O México, principal fornecedor de caminhões aos EUA, reagiu com veemência. O governo mexicano afirmou que mais da metade do conteúdo dos veículos exportados é de origem americana e lembrou que, pelo acordo CUSMA (T-MEC), produtos com 64% de valor regional deveriam ser isentos.
Empresas como Stellantis, que fabrica caminhonetes Ram no México, tentam reverter ou suavizar os efeitos das novas taxas. Já GM e Ford se opuseram à ideia, temendo vantagem competitiva da rival. O grupo Volvo, por sua vez, segue investindo em uma nova fábrica de US$ 700 milhões em Monterrey, prevista para 2026.

No ano passado, os EUA importaram 245 mil caminhões médios e pesados, um comércio avaliado em mais de US$ 20 bilhões.
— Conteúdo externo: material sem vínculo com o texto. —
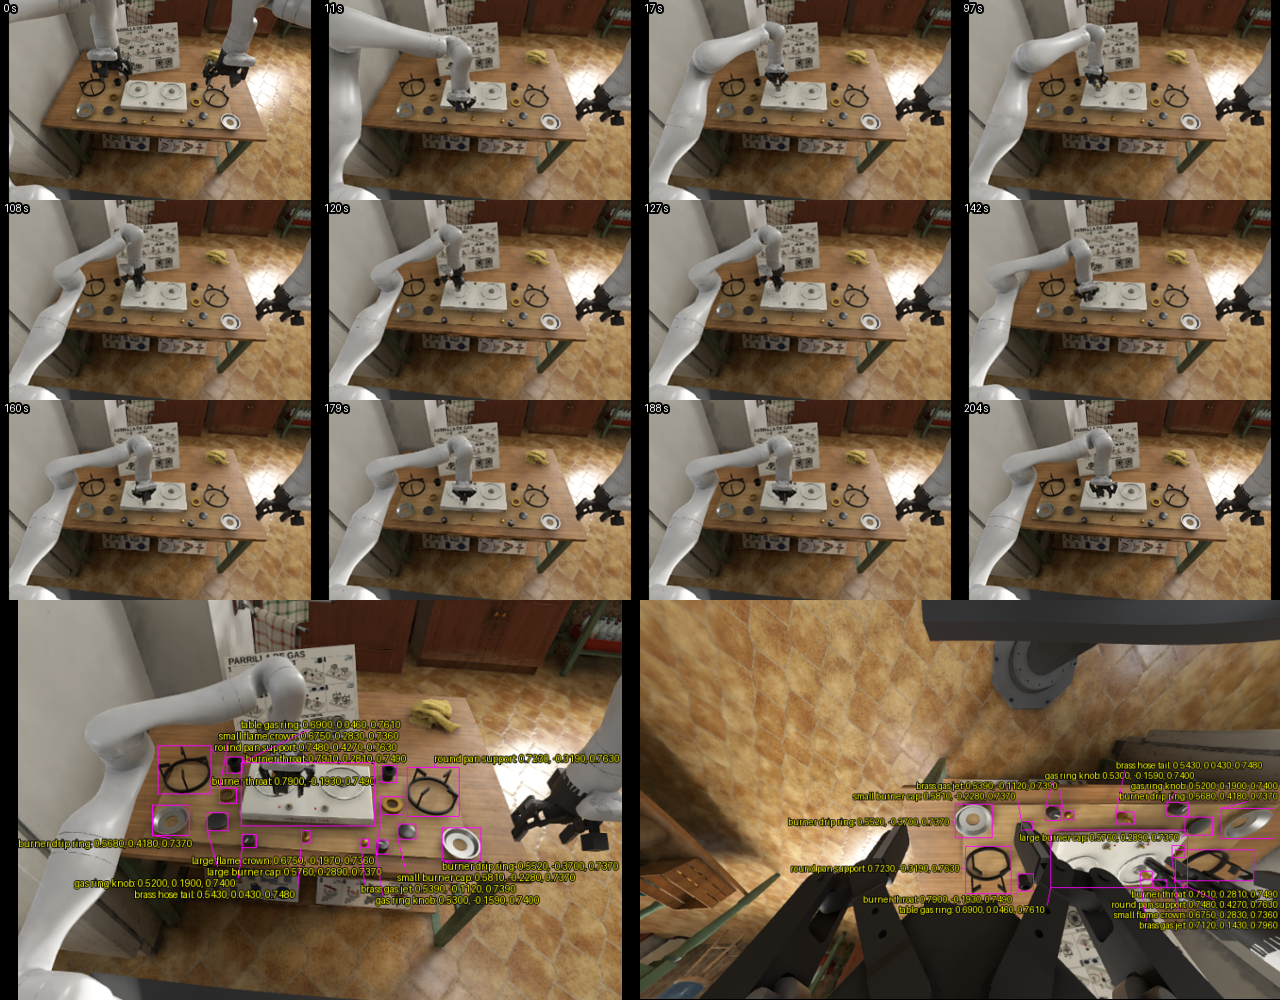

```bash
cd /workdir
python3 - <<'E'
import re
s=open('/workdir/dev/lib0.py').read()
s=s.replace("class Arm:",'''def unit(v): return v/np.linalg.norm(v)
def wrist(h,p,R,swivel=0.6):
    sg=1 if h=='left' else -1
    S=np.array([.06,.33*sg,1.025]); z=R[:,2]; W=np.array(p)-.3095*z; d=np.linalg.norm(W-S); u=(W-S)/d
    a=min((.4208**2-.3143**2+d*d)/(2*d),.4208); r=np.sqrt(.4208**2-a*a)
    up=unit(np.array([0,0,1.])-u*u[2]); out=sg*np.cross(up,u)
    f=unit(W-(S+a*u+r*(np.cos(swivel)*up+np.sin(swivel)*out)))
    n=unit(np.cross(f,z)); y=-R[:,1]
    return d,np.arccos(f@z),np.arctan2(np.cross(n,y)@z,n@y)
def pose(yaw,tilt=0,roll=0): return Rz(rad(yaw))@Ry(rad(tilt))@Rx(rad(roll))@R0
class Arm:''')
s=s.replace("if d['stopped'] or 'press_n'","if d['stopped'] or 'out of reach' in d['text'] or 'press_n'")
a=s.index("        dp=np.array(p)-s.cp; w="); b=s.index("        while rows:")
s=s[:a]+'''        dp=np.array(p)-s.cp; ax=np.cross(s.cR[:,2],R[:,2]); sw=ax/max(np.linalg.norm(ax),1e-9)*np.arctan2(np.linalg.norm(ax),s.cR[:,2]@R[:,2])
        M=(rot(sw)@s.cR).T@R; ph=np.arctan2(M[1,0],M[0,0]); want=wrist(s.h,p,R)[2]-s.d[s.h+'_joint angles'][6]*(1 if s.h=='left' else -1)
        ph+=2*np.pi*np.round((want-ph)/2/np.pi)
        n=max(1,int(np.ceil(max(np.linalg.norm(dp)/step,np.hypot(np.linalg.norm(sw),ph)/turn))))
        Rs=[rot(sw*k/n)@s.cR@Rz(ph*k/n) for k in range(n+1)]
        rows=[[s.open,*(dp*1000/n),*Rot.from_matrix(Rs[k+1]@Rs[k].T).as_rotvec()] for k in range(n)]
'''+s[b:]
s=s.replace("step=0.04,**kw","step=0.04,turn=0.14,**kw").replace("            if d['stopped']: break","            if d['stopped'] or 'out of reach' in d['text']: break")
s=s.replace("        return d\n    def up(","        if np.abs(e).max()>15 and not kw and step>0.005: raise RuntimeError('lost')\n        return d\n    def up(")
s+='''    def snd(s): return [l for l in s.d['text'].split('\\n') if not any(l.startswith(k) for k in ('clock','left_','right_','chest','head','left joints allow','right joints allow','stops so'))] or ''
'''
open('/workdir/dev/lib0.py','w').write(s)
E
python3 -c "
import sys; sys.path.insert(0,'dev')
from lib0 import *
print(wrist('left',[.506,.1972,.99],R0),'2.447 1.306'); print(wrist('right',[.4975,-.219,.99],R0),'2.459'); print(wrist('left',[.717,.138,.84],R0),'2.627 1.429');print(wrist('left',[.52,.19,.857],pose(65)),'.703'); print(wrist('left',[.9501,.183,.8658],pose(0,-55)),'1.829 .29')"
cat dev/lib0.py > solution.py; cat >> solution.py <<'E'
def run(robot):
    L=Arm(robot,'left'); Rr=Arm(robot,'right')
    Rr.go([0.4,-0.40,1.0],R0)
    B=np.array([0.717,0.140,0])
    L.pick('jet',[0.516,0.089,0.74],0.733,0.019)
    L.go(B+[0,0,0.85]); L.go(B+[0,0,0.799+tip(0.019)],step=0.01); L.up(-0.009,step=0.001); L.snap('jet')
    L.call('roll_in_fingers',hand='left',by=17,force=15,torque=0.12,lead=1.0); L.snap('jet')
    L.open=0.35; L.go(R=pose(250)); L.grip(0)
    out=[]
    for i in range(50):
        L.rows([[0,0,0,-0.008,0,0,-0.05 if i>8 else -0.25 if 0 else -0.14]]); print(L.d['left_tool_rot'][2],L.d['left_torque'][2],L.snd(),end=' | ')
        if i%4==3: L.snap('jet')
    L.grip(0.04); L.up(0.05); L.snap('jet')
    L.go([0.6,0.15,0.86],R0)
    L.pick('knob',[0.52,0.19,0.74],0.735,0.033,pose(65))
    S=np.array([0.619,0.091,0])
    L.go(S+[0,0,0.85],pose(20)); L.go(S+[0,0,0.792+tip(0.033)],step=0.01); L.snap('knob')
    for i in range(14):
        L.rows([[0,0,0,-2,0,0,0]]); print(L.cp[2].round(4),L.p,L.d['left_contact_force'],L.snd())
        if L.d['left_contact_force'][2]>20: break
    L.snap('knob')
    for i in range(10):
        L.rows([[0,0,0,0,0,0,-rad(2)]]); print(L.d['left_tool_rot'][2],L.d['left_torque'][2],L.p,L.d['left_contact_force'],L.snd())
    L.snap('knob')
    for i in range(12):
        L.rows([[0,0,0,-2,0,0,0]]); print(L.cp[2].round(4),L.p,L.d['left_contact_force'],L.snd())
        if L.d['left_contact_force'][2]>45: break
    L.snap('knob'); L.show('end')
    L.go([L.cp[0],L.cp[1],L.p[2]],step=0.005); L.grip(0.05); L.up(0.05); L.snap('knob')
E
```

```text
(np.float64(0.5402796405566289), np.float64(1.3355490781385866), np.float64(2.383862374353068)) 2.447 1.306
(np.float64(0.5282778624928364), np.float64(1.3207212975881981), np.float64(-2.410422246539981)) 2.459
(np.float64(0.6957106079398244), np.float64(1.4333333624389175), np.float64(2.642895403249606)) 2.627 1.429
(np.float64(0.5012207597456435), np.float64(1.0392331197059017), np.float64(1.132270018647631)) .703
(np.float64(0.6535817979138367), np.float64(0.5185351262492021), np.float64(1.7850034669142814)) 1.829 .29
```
O México lidera com 340 mil unidades desde 2019, seguido por Japão, Canadá, Alemanha e Finlândia, todos considerados aliados estratégicos.
As montadoras Paccar (Peterbilt e Kenworth) e Volvo Group produzem quase toda sua linha em solo americano, mas empresas como a International Motors dependem fortemente das importações mexicanas — em alguns casos, até 98% da frota.
Apesar das críticas, Trump celebrou a medida como uma “vitória dos trabalhadores americanos”. Para ele e seus apoiadores, as tarifas são uma resposta necessária à “concorrência desleal” e um passo essencial para revigorar a indústria pesada dos EUA, mesmo que isso aprofunde as disputas comerciais com seus parceiros mais próximos.